We have provided further clear teaching and guidance that "[a]bsent ambiguity the courts may not resort to rules of construction to broaden the scope and application of a statute,” because "no rule of construction gives the court discretion to declare the intent of the law when the words are unequivocal” (Bender v Jamaica Hosp., 40 NY2d 560, 562 [emphasis added] [citations omitted]). Lastly, "[t]he courts are not free to legislate and if any unsought consequences result, the Legislature is best suited to evaluate and resolve them” {id. [emphasis added]). Based on this Court’s adherence to these respectable principles and precedents as primary sources of authority for the legitimacy of the plain-meaning doctrine, we reject the dissent’s characterization of the statutory construction tool generally and as applied in this case.
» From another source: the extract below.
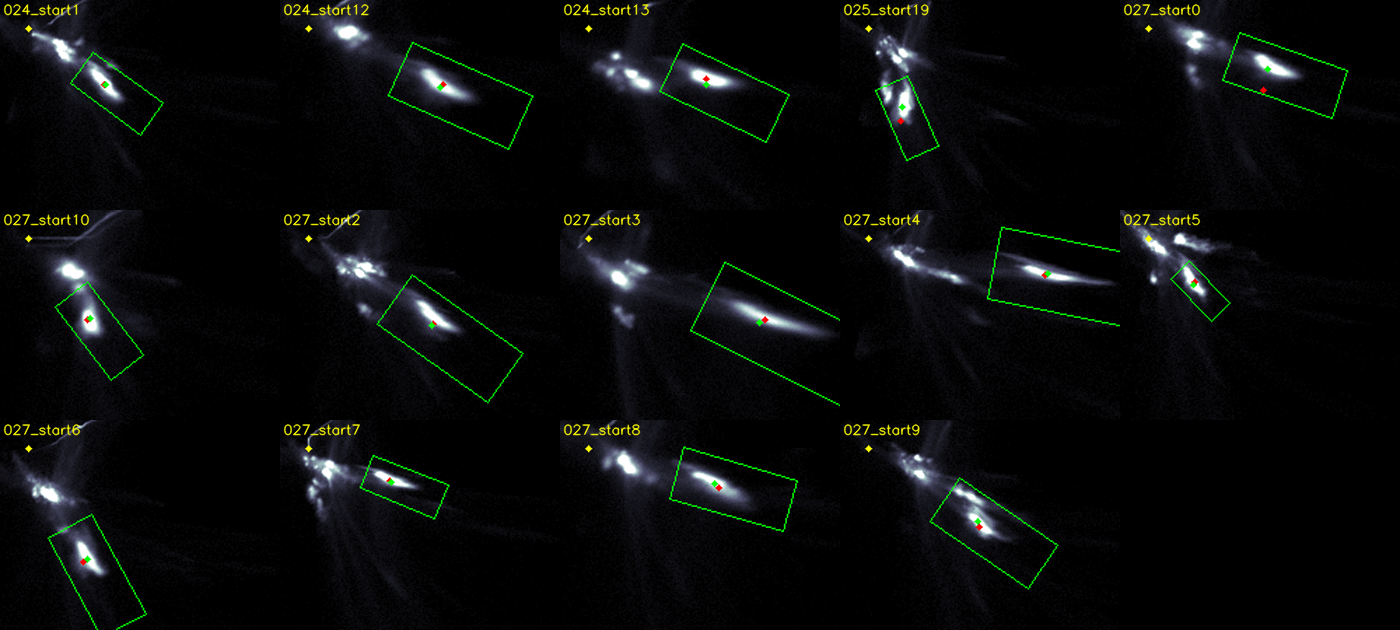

BSA’s interpretation is not only against the plain meaning of the resolution’s text and contrary to the Multiple Dwelling Law, but also contrary to the purpose behind FAR restrictions in general. There is no statutory or practical support for BSA’s strained construction of the Zoning Resolution for FAR calculations. The solution here is for the City to legislate a different definition if that is its intent, to be manifested by the ordinance itself.

The Appellate Division order should be reversed, with costs, the petition granted and the determination of respondent Board of Standards and Appeals revoking petitioners’ building permit annulled.

. The dissent interprets the exclusionary language to apply to dwelling space "which is specifically excluded as such” (dissenting opn, at 110 [emphasis in original]). The provision, of course, is not so limited. Where, as here, the language is unambiguous, and the result not absurd, we see no reason to depart from the legislative text.

. In a 1990 Planning Report prepared by the Department of City Planning, it is stated that under current regulations, a "cellar does not count as floor area” and "cellars are exempt from floor area calculations” (see, New York Dept of City Planning, Lower Density Zoning, Proposed Follow-up Text Amendment: A Planning Report, at 35, 37 [June 1990]). Previously, the resolution defined a cellar as more than halfway below "curb” level which caused developers to "level” lots so that a ground floor could still qualify as a "cellar.” The Zoning Resolution was amended to provide that "the base plane [ground], and not curb level, be the benchmark for determining whether floor space is a basement or cellar.” Thus, a basement, "with more than half its height” above the ground would count as floor area but cellars on sloping sites, even if situated above "curb level” would be excluded in such calculations.